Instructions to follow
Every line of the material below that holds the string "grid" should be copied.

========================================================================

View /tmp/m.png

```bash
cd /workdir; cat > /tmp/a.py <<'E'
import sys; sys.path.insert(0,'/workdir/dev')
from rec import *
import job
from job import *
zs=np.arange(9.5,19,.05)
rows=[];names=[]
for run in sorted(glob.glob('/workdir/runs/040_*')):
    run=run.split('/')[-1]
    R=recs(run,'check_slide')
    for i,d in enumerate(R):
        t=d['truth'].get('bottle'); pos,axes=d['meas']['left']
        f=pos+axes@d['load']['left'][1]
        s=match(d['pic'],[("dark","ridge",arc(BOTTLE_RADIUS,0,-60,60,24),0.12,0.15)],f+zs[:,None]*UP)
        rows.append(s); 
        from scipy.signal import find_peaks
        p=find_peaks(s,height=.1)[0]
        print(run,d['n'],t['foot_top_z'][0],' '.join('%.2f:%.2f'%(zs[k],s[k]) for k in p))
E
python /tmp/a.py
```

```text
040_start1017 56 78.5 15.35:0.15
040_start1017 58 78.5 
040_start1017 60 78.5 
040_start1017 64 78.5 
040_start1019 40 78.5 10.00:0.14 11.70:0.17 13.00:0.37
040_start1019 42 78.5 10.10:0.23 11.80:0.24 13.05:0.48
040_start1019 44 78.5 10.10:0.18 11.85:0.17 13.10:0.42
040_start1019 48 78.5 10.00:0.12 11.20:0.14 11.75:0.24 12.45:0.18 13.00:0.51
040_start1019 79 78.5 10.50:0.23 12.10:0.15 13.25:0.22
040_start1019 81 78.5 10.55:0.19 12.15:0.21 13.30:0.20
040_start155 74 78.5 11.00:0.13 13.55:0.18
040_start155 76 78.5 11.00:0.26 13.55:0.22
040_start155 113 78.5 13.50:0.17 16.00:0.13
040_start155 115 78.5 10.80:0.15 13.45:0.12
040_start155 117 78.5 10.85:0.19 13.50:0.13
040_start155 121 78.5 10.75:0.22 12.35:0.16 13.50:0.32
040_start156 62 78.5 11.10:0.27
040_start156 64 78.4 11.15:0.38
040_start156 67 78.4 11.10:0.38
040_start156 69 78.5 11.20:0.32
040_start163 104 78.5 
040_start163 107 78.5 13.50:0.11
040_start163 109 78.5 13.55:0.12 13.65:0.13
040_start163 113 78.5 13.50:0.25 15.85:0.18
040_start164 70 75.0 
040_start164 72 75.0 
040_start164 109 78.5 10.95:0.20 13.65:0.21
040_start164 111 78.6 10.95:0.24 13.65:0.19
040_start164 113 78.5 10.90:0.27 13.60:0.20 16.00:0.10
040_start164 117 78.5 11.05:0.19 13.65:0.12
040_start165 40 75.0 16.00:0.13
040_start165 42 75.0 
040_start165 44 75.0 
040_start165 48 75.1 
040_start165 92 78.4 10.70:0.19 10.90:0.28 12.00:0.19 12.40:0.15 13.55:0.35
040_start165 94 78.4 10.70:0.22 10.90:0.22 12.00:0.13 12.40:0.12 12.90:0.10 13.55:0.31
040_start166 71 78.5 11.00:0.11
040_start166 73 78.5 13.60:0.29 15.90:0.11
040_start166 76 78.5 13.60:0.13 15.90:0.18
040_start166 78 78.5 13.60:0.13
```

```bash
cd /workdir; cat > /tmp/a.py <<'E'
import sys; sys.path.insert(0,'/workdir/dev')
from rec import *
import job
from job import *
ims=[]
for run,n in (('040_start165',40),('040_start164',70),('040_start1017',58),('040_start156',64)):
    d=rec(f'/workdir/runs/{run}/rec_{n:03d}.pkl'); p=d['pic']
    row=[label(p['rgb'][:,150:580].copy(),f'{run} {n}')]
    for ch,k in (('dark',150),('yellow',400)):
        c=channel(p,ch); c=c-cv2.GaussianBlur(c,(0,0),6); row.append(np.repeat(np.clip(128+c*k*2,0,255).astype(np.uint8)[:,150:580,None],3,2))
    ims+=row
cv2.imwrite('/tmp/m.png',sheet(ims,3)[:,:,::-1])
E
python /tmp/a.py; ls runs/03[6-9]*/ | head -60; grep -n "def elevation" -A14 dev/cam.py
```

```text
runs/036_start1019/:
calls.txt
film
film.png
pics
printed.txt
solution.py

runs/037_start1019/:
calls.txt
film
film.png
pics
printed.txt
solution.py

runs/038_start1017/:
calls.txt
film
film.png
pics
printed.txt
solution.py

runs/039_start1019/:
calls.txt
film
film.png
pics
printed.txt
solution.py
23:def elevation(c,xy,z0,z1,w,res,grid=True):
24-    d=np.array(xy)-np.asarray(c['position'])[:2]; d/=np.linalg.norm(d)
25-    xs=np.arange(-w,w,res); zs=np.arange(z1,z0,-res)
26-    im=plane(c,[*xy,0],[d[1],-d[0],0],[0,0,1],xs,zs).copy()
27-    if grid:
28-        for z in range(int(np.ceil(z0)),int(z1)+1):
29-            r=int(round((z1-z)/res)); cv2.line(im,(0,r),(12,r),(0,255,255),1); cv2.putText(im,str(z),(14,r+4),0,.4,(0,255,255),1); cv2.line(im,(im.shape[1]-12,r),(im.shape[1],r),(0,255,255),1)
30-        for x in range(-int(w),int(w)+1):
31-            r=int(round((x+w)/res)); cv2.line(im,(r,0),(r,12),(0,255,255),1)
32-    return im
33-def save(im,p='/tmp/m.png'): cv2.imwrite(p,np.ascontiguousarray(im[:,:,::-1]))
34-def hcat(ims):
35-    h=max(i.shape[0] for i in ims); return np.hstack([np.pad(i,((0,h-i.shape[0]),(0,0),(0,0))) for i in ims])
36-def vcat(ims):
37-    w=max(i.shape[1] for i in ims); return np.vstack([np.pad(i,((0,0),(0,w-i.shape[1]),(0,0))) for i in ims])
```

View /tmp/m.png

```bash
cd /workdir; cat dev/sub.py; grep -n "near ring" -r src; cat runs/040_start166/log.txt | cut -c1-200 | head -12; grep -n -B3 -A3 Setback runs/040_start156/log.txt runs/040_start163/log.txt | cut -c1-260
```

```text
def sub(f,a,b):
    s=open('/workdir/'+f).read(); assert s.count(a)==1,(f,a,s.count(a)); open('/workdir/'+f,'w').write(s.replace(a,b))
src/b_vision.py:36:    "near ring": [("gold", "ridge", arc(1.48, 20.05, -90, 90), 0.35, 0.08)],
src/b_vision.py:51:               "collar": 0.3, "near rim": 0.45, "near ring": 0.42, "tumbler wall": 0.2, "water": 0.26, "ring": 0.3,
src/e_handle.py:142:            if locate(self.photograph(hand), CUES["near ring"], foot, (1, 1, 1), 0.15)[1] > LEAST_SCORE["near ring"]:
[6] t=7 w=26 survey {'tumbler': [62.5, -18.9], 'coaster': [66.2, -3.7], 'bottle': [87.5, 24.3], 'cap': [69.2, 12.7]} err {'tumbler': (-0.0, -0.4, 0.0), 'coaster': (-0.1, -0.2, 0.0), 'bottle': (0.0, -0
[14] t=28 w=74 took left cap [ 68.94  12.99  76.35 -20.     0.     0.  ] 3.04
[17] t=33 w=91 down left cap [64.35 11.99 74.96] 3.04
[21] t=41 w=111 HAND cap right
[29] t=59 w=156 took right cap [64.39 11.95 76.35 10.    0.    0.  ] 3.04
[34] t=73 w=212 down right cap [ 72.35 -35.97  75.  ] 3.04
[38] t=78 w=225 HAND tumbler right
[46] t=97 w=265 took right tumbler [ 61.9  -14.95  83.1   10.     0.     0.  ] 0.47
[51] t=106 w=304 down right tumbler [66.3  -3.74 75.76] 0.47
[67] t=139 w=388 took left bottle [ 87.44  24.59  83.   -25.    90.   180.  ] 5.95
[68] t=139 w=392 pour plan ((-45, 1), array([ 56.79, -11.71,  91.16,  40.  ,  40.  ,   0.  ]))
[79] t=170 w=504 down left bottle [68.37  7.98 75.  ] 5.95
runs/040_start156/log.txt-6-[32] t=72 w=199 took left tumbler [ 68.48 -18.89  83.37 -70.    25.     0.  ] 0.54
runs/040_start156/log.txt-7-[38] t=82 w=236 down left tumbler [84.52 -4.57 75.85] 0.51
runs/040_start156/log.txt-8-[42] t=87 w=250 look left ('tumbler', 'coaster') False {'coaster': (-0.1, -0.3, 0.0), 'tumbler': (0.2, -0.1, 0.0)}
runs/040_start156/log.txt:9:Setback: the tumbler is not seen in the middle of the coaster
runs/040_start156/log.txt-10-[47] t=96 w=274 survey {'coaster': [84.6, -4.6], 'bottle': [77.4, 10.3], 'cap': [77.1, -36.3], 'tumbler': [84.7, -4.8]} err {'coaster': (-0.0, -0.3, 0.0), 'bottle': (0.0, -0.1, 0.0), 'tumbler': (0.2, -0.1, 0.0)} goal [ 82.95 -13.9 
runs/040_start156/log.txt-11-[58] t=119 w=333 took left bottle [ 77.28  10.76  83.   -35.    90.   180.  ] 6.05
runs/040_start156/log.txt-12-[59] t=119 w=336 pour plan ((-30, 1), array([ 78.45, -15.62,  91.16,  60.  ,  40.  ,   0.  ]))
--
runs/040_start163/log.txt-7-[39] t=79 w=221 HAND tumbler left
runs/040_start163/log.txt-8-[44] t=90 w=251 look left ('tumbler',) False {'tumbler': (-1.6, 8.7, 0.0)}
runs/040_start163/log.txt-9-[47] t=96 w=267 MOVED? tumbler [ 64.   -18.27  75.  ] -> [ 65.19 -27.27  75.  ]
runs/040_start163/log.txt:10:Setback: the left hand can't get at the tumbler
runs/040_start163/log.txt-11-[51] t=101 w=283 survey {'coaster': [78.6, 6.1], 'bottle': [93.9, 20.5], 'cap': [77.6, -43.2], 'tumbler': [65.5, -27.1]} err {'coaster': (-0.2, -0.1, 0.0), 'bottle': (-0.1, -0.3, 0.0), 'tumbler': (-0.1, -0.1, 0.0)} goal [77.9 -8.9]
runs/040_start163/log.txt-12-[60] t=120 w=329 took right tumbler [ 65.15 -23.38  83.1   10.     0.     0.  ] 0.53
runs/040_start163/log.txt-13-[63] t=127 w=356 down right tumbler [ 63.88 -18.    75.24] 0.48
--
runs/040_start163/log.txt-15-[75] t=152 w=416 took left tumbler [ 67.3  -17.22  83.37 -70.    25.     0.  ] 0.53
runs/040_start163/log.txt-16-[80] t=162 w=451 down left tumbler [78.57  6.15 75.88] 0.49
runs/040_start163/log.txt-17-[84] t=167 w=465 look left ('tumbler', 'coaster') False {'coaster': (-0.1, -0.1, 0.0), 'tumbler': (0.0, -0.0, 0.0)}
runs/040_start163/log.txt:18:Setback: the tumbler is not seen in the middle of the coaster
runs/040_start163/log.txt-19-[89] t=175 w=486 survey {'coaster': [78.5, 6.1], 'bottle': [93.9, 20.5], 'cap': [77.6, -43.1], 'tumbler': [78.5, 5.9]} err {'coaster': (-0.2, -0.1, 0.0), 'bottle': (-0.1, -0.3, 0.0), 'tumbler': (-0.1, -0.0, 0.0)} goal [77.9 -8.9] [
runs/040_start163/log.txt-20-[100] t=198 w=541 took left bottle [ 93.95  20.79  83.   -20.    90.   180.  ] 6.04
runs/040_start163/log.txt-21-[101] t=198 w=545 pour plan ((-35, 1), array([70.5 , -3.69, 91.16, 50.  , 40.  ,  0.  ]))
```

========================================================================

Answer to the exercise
23:def elevation(c,xy,z0,z1,w,res,grid=True):
27-    if grid:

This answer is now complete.